Yes, but I think they’re both on crack. Hence, the question. Depending upon the rifle or pistol, either bullet could have more mass or speed. A .22 might be shot from either. A 44 magnum bullet might weigh 300 grains, but it can be shot from rifles. So-called elephant rifles might have bullets weighing 500 grains.
I’m not sure I follow the exact problem in the question (ballistics isn’t my thing) but I will say that increasing velocity increases kinetic energy faster than increasing mass. In other words, doubling the velocity will get you more power than doubling the mass of the projectile.

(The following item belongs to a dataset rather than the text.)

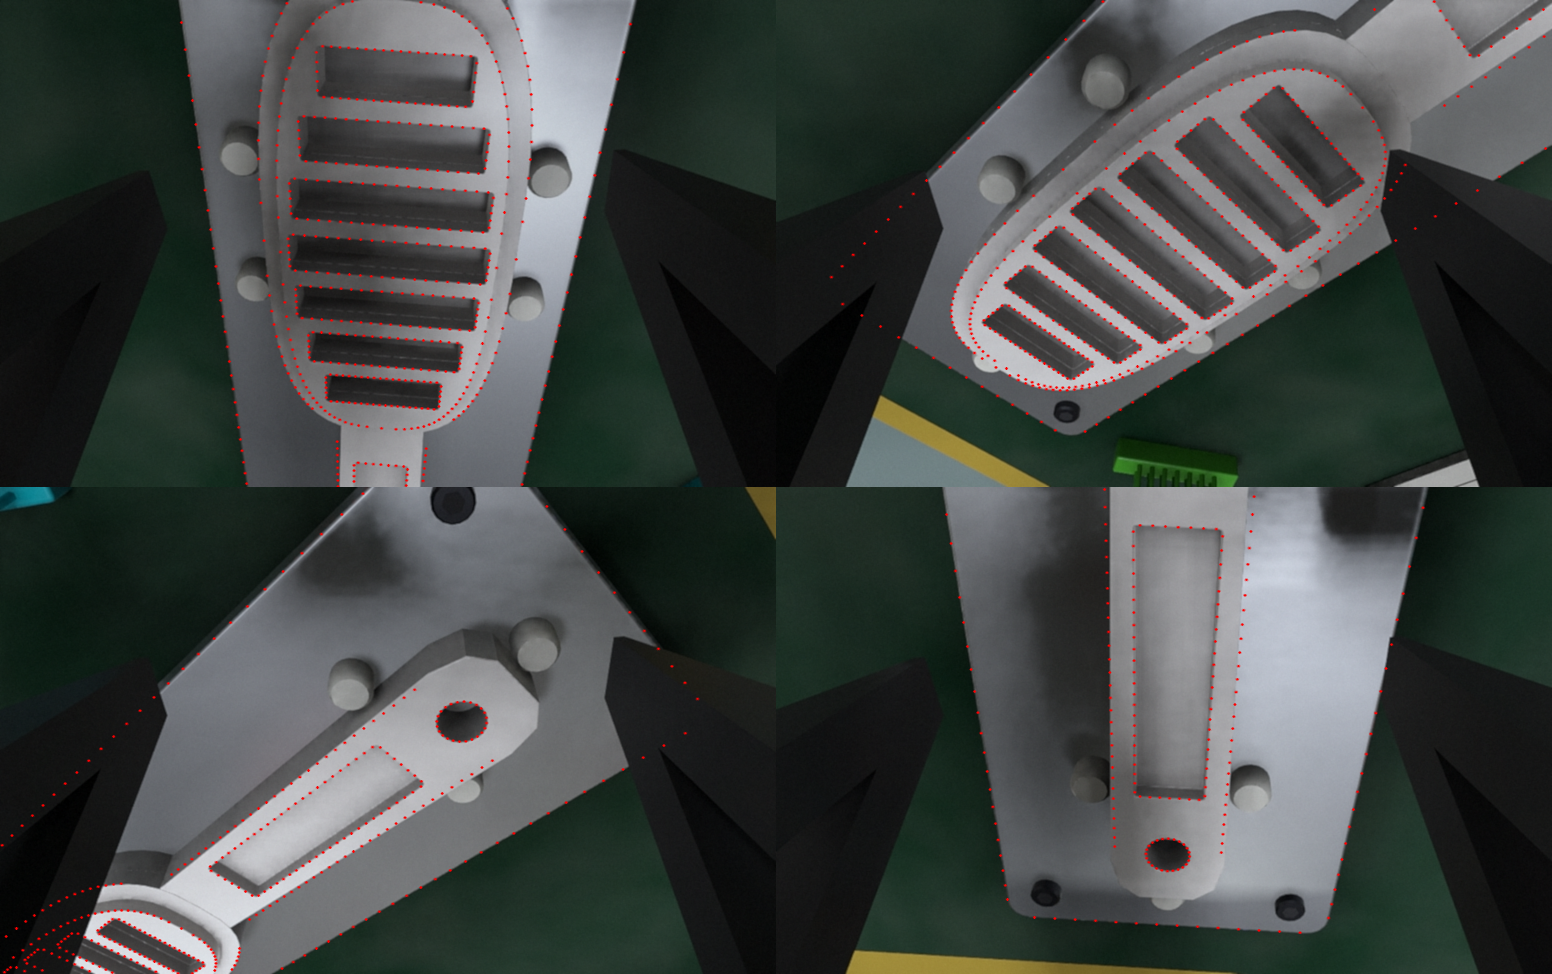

And dum-dum bullets are built to break up as they hit, which causes a lot more damage, even tho’ the kinetic energy transfered is the same as a regular bullet of the same size.
Professional hit men (the “shot to the back of the head” type) use small caliber bullets so the bullet won’t come out the other side. It hits the far inside of the skull and bounces around inside, again doing maximum damage.
Ok…I used the calculator I linked to for the following info. Mass is in grains, velocity is in feet/second. I just made up the numbers so don’t nitpick me if the numbers I used are somehow ridiculous for bullets…just an illustration.
You can see from this that half the mass (300 vs. 600) at twice the velocity (1000 vs. 500 f/s) gets you twice the kinetic energy of the 600 grain bullet (666 ft-lb vs. 333 ft-lb). I can’t say what formulas were used but hopefully that’ll help.
Mass = 300
Velocity = 1000
Kinetic Energy = 666.021 ft-lb
Momentum = 1.332 slug f/s
Mass = 600
Velocity = 1000
Kinetic Energy = 1332.043 ft-lb
Momentum = 2.664 slug f/s
Mass = 300
Velocity = 500
Kinetic Energy = 166.505 ft-lb
Momentum = 0.666 slug f/s
Mass = 600
Velocity = 500
Kinetic Energy = 333.011 ft-lb
Momentum = 1.332 slug f/s
I should note that I stripped out ‘Kinetic Pulse’ and Energy/Momentum’ data from my list that is provided with the calculator. In hindsight maybe I shouldn’t have…I don’t know what it means (which is why I removed it) but that doesn’t mean it wouldn’t be relevant to someone. Check the calculator yourself to see what I mean (it’s simple…only asking for mass and velocity).
A .44 magnum 240 grain bullet has the same mass regardless of whether it is fired out of a 5 inch barrel or a 30 inch barrel. The muzzle velocity of the same bullet is going to be pretty much the same between the two. A longer barrel doesn’t always mean a higher velocity (but it can), but it does increase accuracy. Also, what is your friend describing as an “armor piercing bullet”? A heavy penetrator, or a bullet dipped in teflon?
It seems to me that you are both comparing apples and oranges, without knowing what the difference is.
It depends on what you mean by “it.” (I can’t believe I just said that.)
Kinetic energy is the amount of “work” the bullet is capable of doing. “Work” consists of applying a force over a certain distance. If one bullet has twice the kinetic energy of another (either because it’s heavier or faster, or both), that means it can exert more force on the target and/or do so for over a longer distance. So if you want to describe the amount of damage a certain bullet can do, kinetic energy is the most convenient number to use. Saying “this bullet has 1000 Joules of kinetic energy” is the same thing as saying “if this bullet were to hit a target which decelerates it with a force of 1000 Newtons, it will travel 1 meter into the target.” The exact amount of force depends on the hardness of the target and the speed, mass and shape of the bullet.